Мэгги Б. одолжила увеличитель и взглянула на яйцо.
– Верно, народ. Наверное, эти предтечи были глазастыми, как Джонни, раз они могли любоваться чем-то, что так сложно разглядеть.
– Если у них вообще были глаза, – заметил Тираси. – Может, они наслаждались этим другими органами?
Мэгги Б. почесала затылок.
– Итак, что это такое? Музей, галерея искусств?
С самыми прочными дверьми со времен сотворения мира? Январь предположил, что это место – не галерея, а скорее хранилище, в котором сберегались бесценные сокровища. Самые значимые реликвии империи предтеч? Конечно, если у предтеч были империи, или богатства, или реликвии. Всего четыре предмета, один из которых слишком тяжел, чтобы его забрать. Но строение уходило вглубь, в море песка, и могло уводить в самые недра планеты. Где-то внутри комплекса их могли ждать неисчислимые сокровища.
И у них могла уйти вся жизнь на их поиски.
Январь повернулся к ближайшему пьедесталу и оглядел то, что на первый взгляд казалось покоящимся на ребре блекло-красным бруском высотой с расстояние от кисти руки до локтя и шириной в ладонь. В список многочисленных предметов, которые могли считаться на этой планете диковиной, песчаник, по мнению Января, не входил.
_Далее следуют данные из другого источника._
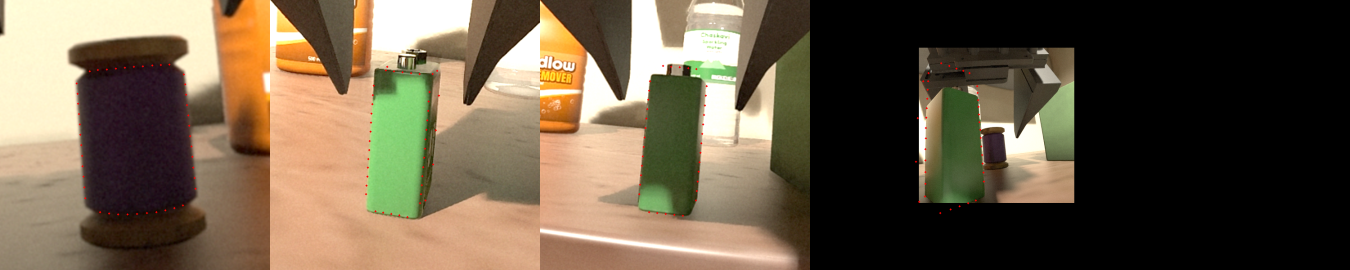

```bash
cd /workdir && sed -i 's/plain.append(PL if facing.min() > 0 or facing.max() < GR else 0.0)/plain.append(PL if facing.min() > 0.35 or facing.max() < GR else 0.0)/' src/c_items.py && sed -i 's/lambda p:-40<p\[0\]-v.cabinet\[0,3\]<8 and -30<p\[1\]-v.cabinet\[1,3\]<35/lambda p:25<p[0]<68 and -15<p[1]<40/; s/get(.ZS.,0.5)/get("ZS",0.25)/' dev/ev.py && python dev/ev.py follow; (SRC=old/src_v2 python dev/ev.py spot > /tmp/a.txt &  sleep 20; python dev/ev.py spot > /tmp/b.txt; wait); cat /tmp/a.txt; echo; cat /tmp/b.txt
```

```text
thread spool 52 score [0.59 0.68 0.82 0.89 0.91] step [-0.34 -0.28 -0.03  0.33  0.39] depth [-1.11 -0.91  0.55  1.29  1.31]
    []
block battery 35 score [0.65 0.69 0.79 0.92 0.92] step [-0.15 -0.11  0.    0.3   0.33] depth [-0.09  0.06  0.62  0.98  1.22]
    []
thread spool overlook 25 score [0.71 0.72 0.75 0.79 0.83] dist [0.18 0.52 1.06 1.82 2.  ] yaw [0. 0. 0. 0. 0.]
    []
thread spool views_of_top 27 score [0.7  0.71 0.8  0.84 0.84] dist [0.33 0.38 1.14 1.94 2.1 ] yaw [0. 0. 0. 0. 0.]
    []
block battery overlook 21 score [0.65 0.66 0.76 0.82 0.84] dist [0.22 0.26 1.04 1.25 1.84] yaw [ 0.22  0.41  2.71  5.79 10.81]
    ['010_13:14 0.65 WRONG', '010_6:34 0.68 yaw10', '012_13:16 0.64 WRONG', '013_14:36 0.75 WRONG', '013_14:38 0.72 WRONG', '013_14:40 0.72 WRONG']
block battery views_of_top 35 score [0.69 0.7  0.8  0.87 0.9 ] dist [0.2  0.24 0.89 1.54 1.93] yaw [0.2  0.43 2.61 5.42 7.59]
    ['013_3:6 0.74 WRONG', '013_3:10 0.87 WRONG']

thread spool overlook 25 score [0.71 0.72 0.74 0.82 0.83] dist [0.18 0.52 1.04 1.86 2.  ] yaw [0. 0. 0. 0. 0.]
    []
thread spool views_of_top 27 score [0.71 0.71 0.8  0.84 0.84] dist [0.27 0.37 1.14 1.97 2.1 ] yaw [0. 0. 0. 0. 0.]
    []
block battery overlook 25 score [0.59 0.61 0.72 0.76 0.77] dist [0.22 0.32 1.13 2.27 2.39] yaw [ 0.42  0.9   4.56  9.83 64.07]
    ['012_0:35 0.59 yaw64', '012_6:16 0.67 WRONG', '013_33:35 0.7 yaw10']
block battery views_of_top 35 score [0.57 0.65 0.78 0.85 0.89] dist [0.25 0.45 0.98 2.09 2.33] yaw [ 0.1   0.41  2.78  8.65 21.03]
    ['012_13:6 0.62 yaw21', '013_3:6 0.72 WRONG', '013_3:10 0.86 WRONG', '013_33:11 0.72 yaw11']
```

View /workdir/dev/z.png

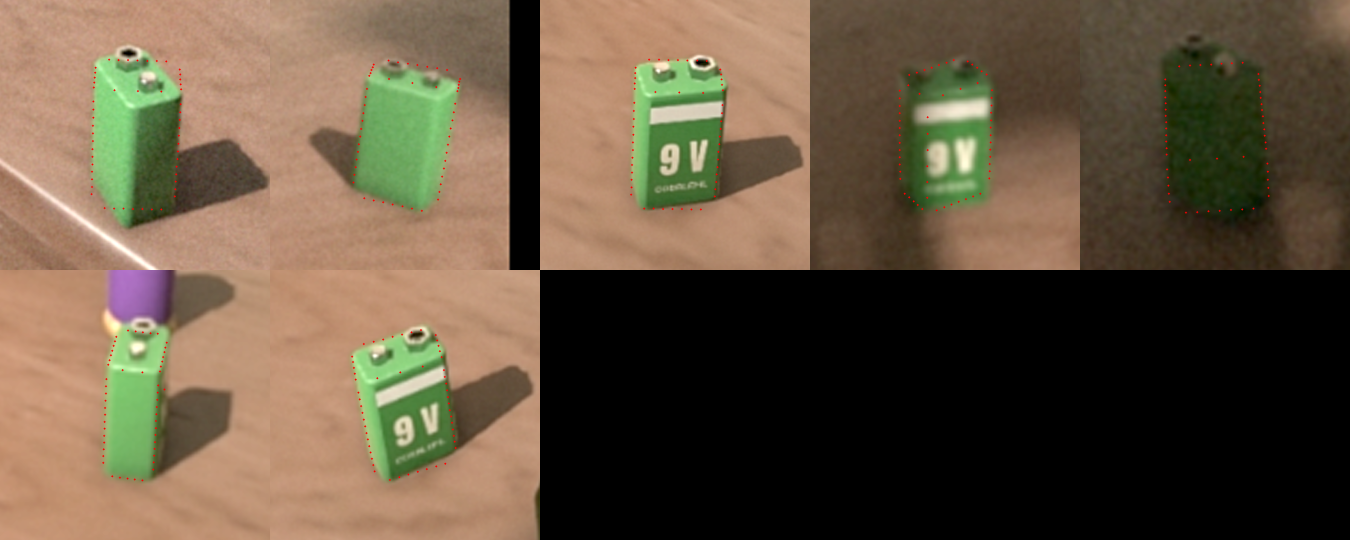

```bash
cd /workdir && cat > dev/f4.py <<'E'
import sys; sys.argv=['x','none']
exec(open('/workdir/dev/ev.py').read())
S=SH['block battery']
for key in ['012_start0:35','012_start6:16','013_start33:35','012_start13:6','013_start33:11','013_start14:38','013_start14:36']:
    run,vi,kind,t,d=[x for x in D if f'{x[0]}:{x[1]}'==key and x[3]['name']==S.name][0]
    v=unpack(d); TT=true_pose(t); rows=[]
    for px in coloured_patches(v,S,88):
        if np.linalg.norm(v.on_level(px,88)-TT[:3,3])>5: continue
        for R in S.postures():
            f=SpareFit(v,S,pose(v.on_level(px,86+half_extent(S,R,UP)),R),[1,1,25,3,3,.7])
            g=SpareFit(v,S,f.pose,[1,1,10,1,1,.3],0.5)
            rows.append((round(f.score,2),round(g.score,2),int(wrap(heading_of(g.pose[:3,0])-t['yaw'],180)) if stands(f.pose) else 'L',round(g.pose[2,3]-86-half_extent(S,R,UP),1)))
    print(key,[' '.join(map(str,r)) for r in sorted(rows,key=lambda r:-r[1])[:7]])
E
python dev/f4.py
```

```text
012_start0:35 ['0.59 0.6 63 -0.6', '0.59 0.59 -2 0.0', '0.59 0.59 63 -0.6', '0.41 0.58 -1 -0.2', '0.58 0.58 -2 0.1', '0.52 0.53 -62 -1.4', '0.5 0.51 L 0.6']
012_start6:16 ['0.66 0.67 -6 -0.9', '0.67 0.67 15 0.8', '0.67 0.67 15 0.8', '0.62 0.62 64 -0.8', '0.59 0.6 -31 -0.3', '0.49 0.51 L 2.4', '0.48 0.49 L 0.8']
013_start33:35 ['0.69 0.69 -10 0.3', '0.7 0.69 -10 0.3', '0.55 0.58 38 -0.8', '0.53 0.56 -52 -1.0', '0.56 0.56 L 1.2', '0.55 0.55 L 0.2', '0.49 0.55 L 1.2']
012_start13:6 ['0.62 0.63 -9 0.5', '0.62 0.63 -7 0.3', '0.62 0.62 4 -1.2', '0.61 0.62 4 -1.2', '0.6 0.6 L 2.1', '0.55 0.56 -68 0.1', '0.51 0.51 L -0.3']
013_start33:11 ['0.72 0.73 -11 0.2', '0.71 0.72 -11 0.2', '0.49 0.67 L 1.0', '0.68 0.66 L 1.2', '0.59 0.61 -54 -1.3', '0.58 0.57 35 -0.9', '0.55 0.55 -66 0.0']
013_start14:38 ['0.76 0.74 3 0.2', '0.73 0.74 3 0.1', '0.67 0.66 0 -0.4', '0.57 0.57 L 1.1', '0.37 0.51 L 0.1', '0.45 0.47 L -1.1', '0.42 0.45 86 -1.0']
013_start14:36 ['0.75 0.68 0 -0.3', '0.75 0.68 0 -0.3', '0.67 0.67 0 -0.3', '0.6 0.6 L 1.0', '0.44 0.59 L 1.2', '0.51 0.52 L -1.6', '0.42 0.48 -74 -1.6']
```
В отличие от Полуночного Яйца – так они окрестили первый артефакт – эта штука походила на обычную каменную пластину с немного скошенными, на человеческий взгляд, пропорциями. Но с другой стороны, что делало одно сочетание высоты, длины и ширины приятным глазу, а другое нет? Предтечи могли воспринимать этот объект с иной точки зрения и считать его самым прекрасным предметом из всех. Капитан дотронулся до камня. Удивительно, но поверхность, которая на первый взгляд казалась шершавой и грубой, оказалась гладкой и холодной.